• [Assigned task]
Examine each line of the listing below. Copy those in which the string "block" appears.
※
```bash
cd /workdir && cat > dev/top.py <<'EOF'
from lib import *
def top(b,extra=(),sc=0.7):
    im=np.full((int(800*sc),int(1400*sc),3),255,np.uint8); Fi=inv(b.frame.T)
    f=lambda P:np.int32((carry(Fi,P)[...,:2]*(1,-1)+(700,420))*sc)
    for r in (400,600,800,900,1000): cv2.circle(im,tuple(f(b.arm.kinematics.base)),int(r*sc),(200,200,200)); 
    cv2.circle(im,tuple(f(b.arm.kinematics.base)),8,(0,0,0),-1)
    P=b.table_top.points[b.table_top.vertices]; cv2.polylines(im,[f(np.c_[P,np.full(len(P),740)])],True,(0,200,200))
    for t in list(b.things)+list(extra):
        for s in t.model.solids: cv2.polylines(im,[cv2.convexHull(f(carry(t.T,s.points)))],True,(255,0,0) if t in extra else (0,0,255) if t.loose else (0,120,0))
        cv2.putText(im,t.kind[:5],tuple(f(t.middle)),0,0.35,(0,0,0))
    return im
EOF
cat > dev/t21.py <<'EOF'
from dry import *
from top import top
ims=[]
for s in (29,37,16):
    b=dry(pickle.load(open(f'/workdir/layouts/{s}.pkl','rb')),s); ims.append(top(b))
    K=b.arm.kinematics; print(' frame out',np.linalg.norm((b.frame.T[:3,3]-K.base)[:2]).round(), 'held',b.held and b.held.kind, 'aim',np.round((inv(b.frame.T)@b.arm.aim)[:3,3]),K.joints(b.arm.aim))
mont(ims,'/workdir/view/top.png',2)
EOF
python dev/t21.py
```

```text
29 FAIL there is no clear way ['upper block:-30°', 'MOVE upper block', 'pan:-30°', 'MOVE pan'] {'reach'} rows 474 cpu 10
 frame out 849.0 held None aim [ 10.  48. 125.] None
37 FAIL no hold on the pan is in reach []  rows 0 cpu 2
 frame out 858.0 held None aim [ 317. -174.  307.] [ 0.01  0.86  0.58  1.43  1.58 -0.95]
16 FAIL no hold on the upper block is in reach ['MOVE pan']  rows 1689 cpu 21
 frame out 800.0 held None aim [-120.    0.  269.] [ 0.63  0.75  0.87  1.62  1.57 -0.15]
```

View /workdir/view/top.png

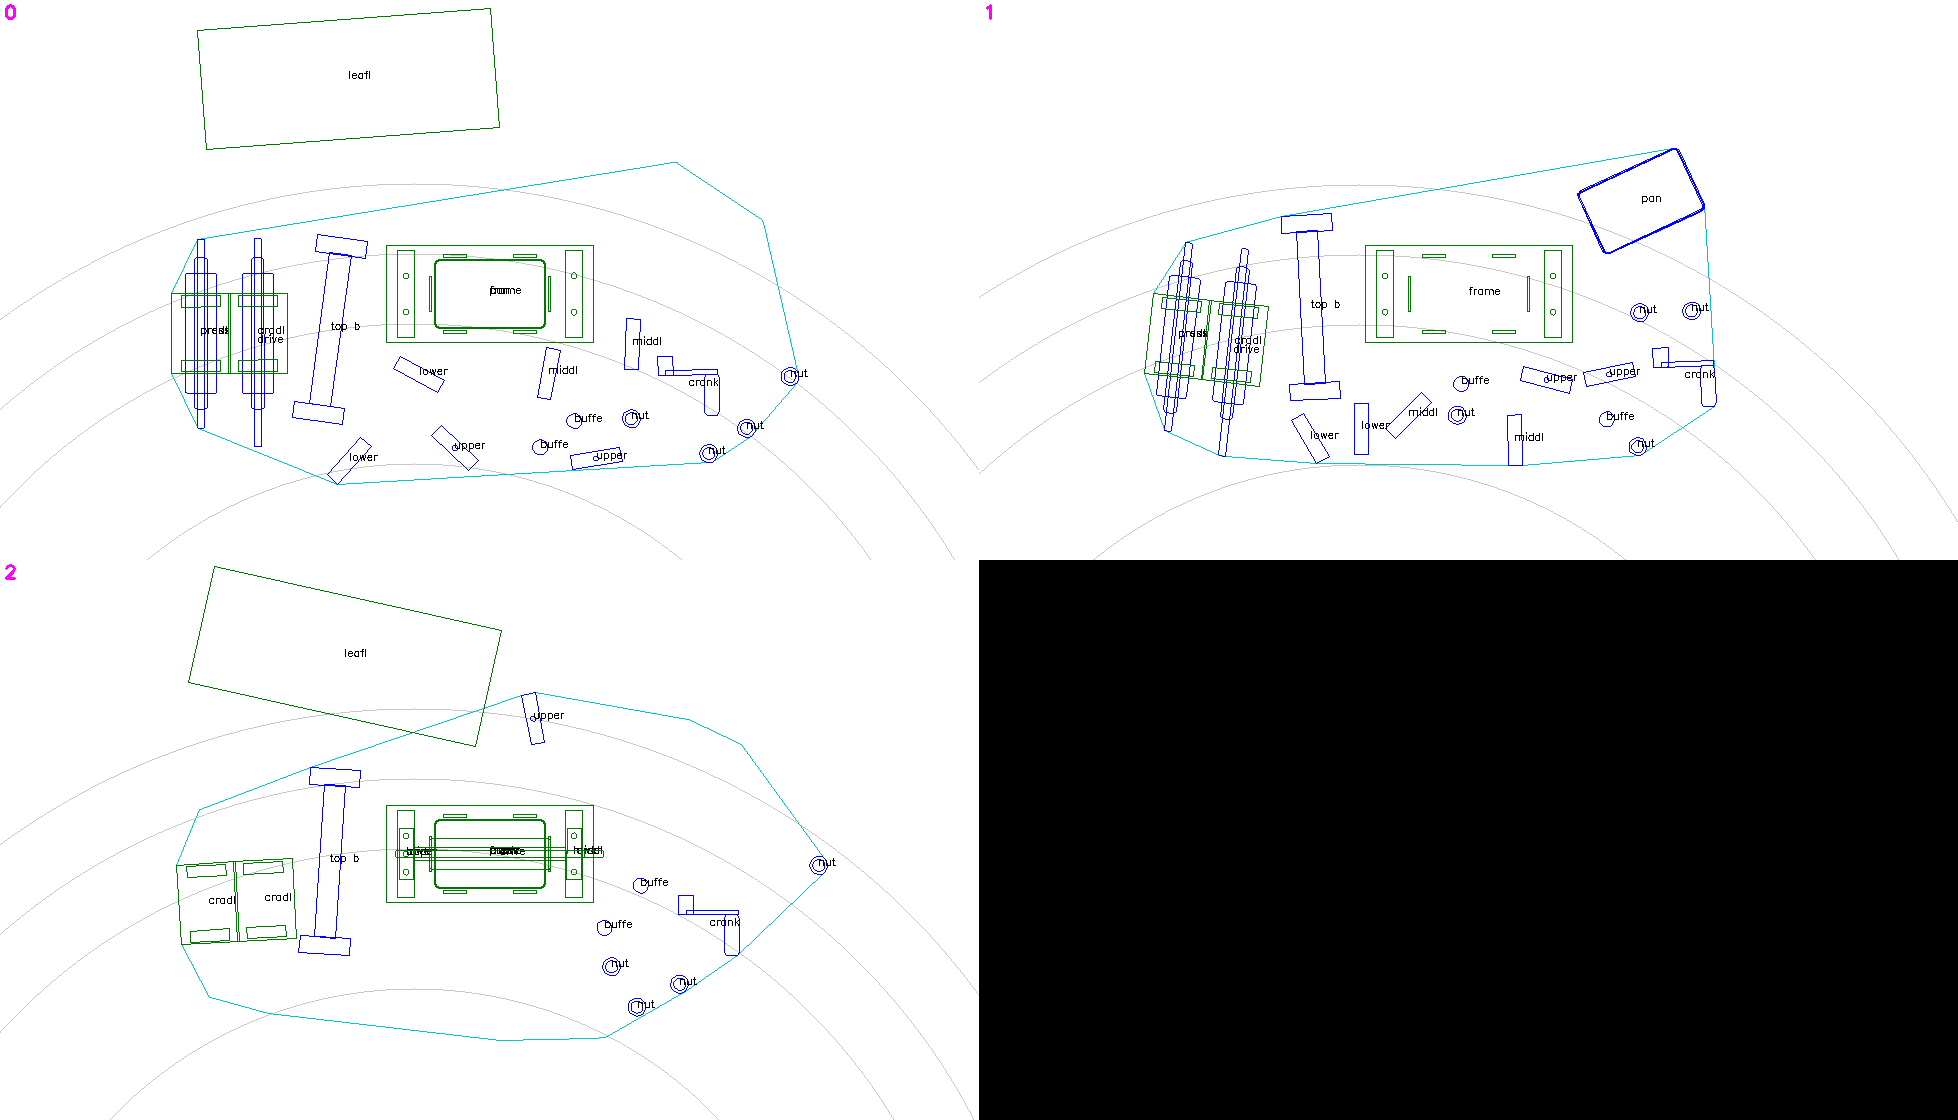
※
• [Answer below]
29 FAIL there is no clear way ['upper block:-30°', 'MOVE upper block', 'pan:-30°', 'MOVE pan'] {'reach'} rows 474 cpu 10
16 FAIL no hold on the upper block is in reach ['MOVE pan']  rows 1689 cpu 21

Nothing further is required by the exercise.